Однако, стоп. Вспомним Гоголя. 
Что говорил Тарас Остапу с Андреем при встрече?
«А видите вот эту саблю? Вот ваша матерь! Это все дрянь, чем набивают головы ваши; и академия, и все те книжки, буквари, и философия – все это ка зна що, я плевать на все это! – Здесь Бульба пригнал в строку такое слово, которое даже не употребляется в печати. – А вот, лучше, я вас на той же неделе отправлю на Запорожье. Вот где наука так наука!»
Значит, все же «пригонял» Бульба матерщину, а с ним, смею предположить, и все низовые казаки – ну, не на ангельском же наречии они писали знаменитое письмо турецкому султану! Гоголь пощадил наши уши и не указал, каким именно словом обозвал Тарас Бульба буквари с философией. То был деликатный век: в живой речи едкие слова употреблялись, а в литературе – нет. Не принято было. Лишь Александр Сергеевич «шутил» в личной переписке, применял матерок в эпиграммах и стихотворениях, вроде «Телеги жизни», вымаранных цензорами, вольничал в «Тени Баркова», но пропустить в печать – ни-ни.

Или вот еще случай был. На самом верху!
Прогуливался как-то в Петергофе Николай I с наследником, будущим Александром II, и его учителем Жуковским. Подбежал Александр к дереву, на котором крупно вырезано слово на три буквы, и спрашивает:
– А что сие слово означает?
Царь побагровел, а Жуковский не растерялся и говорит:
– Сие слово является императивусом, то бишь повелительным наклонением, от малороссийского ховати, то бишь прятать. 
Николай I расхохотался, вытащил из кармана золотые часы, протянул их находчивому наставнику:
– Молодец, Жуковский, *** в карман!
Это век девятнадцатый.

Перенесемся в двадцатый. Как обстояло дело с употреблением обсценной лексики в быту и печати в прошлом веке? Вопрос тем более интересен, что социальные пласты под напором трех русских революций в начале столетия сдвинулись, церковь, как оплот морали и нравственности, утратила былое влияние, и можно было ожидать прорыва плотины. Его не произошло. Некоторые «подвижки», вызванные эйфорией свободы после Февраля и в 20-х годах, к середине 30-х были стабилизированы. Тема по-прежнему оставалась табуированной в печати, а употребление ненорматива в жизни допускалось негласно, но не поощрялось и осуждалось с высоких трибун.
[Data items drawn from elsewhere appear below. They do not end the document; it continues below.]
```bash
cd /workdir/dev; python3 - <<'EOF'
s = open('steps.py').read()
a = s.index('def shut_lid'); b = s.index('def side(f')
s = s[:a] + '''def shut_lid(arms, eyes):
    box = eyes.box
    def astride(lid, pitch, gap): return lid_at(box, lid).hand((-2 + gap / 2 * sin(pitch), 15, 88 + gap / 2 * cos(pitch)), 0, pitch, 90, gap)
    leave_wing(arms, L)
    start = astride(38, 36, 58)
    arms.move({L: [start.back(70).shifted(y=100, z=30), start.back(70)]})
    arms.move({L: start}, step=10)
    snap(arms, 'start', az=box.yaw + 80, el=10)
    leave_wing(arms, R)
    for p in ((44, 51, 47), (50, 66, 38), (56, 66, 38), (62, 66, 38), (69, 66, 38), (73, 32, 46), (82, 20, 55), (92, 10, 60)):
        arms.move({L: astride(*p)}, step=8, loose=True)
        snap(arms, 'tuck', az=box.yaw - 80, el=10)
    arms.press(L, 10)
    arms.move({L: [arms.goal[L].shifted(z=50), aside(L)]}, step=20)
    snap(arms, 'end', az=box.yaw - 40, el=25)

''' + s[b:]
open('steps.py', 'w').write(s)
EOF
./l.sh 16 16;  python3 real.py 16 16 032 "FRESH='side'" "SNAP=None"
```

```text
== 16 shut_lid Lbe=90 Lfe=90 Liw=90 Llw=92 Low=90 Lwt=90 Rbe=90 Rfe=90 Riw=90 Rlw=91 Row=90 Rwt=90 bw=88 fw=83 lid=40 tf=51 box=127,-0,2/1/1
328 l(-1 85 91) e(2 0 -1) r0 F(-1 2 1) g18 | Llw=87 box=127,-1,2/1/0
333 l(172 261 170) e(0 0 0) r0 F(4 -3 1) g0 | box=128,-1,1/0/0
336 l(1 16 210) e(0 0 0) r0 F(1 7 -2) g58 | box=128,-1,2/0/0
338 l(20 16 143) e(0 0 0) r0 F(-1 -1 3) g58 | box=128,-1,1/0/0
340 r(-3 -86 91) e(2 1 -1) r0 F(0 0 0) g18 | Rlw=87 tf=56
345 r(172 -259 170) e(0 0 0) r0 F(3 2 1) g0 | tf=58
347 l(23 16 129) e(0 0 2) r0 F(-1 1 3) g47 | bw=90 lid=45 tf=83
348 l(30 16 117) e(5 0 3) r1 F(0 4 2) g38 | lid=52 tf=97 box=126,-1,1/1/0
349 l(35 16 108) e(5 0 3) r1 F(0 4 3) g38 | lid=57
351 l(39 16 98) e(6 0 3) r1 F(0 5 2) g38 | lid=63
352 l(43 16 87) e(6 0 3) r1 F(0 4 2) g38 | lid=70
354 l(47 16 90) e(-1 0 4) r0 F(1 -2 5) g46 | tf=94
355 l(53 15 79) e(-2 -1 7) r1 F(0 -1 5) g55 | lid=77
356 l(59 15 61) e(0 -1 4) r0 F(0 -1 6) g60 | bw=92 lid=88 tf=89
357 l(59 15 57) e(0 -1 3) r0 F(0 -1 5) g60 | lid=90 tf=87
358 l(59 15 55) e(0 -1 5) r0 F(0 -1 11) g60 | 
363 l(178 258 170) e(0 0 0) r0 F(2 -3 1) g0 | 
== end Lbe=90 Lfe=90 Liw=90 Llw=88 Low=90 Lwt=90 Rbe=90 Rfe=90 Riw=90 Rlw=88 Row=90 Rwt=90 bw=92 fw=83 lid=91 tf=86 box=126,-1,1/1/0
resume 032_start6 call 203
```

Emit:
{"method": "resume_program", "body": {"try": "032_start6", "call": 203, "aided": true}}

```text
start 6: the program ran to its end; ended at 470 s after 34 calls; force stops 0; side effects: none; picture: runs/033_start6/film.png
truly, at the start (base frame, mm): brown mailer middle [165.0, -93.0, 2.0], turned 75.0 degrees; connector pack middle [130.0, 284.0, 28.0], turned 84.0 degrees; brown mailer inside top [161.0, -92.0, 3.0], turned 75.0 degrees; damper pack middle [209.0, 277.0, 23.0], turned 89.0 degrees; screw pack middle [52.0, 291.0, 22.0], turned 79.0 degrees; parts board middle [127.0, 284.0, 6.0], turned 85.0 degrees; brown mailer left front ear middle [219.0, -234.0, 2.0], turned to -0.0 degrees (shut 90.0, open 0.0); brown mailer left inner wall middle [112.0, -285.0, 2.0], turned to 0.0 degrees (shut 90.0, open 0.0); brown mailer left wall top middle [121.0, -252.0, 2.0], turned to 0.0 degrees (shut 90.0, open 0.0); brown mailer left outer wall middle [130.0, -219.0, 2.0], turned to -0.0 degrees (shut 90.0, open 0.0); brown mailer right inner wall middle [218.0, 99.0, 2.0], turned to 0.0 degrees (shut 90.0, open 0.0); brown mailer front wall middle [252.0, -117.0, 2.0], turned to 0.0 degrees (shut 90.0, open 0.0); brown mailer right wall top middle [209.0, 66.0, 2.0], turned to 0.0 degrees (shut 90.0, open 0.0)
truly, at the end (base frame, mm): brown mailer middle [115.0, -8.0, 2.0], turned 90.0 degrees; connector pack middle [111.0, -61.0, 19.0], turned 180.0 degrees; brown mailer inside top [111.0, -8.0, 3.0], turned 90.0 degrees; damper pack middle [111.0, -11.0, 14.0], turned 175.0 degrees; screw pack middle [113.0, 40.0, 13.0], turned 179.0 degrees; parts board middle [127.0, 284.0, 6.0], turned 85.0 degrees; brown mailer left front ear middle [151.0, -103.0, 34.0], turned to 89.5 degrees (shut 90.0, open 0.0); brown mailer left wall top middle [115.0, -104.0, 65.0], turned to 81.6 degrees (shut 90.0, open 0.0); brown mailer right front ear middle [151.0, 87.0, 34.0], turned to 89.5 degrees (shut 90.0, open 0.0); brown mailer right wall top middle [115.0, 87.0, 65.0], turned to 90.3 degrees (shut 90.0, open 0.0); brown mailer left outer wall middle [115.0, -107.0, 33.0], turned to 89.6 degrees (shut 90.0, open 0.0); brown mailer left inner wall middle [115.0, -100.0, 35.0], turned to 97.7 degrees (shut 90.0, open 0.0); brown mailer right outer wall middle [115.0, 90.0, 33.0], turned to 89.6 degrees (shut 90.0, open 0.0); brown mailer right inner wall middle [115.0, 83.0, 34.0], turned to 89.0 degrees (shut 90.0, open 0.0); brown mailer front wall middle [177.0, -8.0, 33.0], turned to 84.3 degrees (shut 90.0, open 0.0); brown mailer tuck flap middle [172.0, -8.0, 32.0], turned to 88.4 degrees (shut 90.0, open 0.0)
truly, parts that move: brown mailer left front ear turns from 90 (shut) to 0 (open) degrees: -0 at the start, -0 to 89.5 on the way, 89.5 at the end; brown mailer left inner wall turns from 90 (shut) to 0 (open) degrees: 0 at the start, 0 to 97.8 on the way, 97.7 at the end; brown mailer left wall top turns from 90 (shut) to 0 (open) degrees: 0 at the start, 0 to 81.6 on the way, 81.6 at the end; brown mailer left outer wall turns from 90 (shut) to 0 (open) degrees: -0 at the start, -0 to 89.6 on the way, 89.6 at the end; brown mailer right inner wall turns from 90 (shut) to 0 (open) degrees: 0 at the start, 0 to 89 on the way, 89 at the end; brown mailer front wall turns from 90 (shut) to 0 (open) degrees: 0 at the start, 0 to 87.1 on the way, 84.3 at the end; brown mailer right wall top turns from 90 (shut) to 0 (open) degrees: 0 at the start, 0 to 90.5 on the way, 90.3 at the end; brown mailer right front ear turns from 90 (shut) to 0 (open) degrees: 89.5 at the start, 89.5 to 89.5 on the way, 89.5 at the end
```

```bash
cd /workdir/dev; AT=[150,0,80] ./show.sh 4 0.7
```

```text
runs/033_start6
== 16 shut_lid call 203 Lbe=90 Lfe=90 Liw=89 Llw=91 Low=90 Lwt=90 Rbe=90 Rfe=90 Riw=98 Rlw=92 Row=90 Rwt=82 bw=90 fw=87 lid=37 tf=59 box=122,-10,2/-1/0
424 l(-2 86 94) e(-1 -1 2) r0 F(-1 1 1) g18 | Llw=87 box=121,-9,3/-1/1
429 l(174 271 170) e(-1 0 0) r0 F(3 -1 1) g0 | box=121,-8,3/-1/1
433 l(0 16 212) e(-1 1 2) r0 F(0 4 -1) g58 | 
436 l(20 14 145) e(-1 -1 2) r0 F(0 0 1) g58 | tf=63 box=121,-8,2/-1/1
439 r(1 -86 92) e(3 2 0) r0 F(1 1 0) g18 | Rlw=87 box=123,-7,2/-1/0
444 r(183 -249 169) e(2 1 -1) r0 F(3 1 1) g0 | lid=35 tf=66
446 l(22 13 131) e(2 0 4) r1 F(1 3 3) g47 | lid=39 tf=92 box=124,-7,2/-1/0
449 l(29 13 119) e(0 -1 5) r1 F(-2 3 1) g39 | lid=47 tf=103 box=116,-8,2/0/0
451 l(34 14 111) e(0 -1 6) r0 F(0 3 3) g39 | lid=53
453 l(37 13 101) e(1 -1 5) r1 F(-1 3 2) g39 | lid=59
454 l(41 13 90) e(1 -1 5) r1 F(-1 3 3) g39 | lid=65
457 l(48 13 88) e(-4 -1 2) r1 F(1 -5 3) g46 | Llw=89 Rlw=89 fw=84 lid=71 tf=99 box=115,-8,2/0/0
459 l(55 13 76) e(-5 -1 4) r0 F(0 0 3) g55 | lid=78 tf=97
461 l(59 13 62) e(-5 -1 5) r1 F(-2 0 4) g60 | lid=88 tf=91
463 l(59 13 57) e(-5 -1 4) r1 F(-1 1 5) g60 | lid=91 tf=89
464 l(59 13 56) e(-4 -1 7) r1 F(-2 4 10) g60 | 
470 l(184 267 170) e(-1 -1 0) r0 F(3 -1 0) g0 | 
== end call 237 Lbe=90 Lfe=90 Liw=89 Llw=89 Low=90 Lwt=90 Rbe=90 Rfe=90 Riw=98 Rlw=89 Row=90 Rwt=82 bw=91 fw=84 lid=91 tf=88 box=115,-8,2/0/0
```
«Повезло» лишь словарю Даля: после революции его трижды переиздавали с включением бранной лексики. Однако из текстов этимологического словаря Фасмера, «заветных сказок» Афанасьева, сборника Кирши Данилова и пушкинских «вольных» стихотворений подобные выражения изымались, заменялись точками и пробелами. Удивительно, но даже в книгах и фильмах о войне («Тихий Дон», «Они сражались за Родину», «Освобождение», «Живые и мертвые» и других) мы не видим и не слышим мата. Его отсутствие не мешает ни авторам, ни читателям со зрителями. Даже Петька Лопахин, блестяще сыгранный В.М. Шукшиным в фильме «Они сражались за Родину», проговаривает «заветные слова» вскользь – еле слышно.

Рисуя мирные будни Советской державы, литература с кинематографом тем более обходились без матерщины. Чурались ее Пашка Колокольников из кинофильма «Живет такой парень», герои «Девяти дней одного года» и «Добровольцев», непутевый лжепапаша в исполнении Ю.Никулина из картины «Когда деревья были большими» и «оттепельная» молодежь из «Я шагаю по Москве». Даже всплывший по ходу движения поезда лингвистический эпизод из фильма «Печки-лавочки» разрешился мирно – без привлечения тяжелой артиллерии. В ответ на просьбу профессора с нижней полки «подобрать синонимы к слову «ударить» герой Шукшина вспоминает сначала безобидные «жогнуть», «вломить» и «врезать», а когда открывает рот, чтобы произнести «реальное словцо», профессор останавливает его: «Ну что вы!..» Показывает на супругу: тут, мол, женщины. И тракторист-отпускник послушно умолкает, пробубнив для порядка: «Что она этих слов не слыхала, что ли?»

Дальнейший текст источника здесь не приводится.